Limit the number of rows that your pull.php will display at any one time.
The more data you transfer, longer it will take to display the page, regardless of how great your DB is.
You must limit your data in the SQL, return the most recent N rows.
EDIT
Put an index on Recipient and it will speed it up. You'll need another column to distinguish rows if you want to take the top 50 or something, possibly SendDate or an auto incrementing field. A Clustered index will slow down inserts, so use a regular index there.

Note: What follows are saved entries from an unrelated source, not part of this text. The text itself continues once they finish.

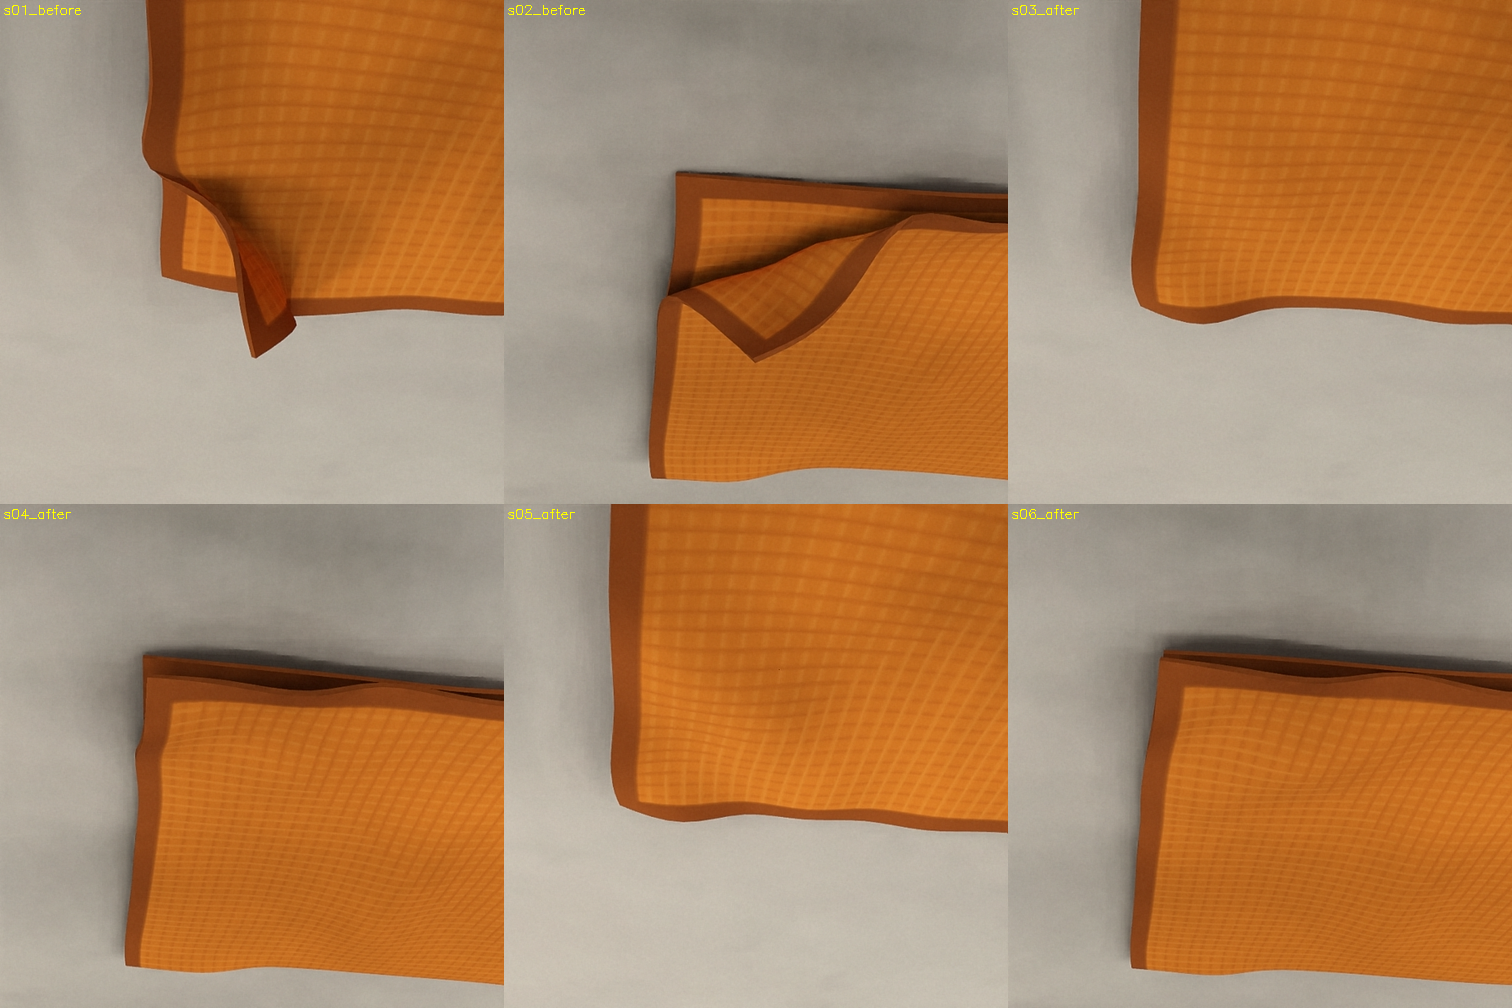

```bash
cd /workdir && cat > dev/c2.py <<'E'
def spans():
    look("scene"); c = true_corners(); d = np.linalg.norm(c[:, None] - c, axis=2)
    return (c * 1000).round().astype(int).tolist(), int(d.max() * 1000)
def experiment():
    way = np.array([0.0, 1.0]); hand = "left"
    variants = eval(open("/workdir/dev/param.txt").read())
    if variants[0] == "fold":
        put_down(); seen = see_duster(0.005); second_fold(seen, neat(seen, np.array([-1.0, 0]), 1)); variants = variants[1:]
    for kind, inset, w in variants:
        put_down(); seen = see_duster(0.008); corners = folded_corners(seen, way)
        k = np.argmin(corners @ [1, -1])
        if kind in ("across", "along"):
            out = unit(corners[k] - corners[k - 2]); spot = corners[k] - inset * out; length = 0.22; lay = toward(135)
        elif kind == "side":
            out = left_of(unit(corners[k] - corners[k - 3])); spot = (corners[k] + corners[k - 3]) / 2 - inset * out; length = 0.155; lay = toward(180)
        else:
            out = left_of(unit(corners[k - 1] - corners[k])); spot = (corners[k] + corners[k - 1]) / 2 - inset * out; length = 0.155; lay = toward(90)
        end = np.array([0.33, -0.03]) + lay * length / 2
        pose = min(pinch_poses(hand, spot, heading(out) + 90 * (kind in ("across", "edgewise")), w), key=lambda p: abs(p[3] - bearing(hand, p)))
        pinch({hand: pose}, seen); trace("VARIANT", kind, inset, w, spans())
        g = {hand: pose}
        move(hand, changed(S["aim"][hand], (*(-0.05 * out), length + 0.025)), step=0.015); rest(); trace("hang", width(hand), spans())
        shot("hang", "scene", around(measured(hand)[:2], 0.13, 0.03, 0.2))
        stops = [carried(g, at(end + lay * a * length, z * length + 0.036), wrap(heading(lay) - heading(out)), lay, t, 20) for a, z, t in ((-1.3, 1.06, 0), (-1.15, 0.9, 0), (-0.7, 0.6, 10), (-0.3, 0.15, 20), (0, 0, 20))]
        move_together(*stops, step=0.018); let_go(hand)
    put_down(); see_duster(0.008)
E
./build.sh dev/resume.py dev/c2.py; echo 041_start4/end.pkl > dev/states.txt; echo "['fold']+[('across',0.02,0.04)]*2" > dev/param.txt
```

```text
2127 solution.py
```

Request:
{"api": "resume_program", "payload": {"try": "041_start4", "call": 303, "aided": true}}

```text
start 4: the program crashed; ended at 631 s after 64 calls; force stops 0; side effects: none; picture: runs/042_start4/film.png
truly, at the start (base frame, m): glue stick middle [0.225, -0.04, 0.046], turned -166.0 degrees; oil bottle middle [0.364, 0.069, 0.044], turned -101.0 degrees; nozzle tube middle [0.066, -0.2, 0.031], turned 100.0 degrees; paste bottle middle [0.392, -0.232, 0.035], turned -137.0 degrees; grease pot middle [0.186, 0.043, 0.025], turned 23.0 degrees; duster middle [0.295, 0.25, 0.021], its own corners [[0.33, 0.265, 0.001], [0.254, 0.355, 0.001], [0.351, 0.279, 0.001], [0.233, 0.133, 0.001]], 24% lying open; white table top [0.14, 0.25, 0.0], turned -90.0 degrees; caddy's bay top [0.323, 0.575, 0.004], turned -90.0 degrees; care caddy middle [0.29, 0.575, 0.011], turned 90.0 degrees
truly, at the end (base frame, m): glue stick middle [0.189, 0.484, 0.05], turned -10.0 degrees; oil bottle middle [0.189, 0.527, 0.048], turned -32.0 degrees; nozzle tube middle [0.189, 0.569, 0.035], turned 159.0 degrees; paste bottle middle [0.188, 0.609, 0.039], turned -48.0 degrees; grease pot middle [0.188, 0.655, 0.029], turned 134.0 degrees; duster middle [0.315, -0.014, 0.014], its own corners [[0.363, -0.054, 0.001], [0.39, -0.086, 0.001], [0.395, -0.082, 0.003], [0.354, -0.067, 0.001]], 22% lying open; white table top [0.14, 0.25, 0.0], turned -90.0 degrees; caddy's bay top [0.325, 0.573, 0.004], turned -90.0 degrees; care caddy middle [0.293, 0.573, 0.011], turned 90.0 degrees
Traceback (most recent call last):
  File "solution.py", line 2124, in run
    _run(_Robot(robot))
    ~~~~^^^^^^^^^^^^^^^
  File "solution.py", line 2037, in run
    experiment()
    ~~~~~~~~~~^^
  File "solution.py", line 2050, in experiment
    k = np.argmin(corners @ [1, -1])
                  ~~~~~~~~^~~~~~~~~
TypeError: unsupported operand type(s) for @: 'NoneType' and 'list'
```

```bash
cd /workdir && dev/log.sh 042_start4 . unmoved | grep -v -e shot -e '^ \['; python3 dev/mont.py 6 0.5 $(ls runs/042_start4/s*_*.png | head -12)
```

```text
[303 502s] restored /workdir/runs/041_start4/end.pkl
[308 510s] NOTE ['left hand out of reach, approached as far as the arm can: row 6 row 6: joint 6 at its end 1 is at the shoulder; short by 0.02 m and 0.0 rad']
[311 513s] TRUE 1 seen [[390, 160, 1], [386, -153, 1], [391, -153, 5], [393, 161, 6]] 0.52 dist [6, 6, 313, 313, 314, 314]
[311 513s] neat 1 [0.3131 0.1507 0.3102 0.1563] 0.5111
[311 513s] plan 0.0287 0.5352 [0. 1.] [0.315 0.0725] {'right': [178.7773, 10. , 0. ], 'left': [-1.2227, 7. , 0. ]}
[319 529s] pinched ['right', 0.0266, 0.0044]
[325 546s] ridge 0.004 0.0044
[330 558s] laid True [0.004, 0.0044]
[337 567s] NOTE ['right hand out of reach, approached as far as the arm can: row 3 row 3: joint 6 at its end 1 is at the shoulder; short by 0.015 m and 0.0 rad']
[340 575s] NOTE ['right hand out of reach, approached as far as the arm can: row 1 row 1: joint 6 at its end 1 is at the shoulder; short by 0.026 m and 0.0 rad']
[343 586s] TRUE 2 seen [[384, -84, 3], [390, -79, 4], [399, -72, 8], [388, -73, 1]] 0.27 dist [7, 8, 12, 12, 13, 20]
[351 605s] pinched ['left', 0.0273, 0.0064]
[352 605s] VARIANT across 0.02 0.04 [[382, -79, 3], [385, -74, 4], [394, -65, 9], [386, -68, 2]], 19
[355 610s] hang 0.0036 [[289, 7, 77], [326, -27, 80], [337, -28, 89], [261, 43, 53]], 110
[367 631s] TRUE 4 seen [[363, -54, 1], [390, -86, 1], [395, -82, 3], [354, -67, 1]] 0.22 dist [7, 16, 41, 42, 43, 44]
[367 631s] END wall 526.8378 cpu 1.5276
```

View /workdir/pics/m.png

You could always have only one row per user and just concatenate messages together into one long record. If you're keeping messages for a long period of time, that isn't the best way to go, but it reduces your problem to a single find and concatenate at storage time and a single find at retrieve time. It's hard to say without more detail - part of what makes DB design hard is meeting all the goals of the system in a well-compromised way. Without all the details, its hard to give advice on the best compromise.
EDIT: I thought I was fairly clear on this, but evidently not: You would not do this unless you were blanking a reader's queue when he reads it. This is why I prompted for clarification.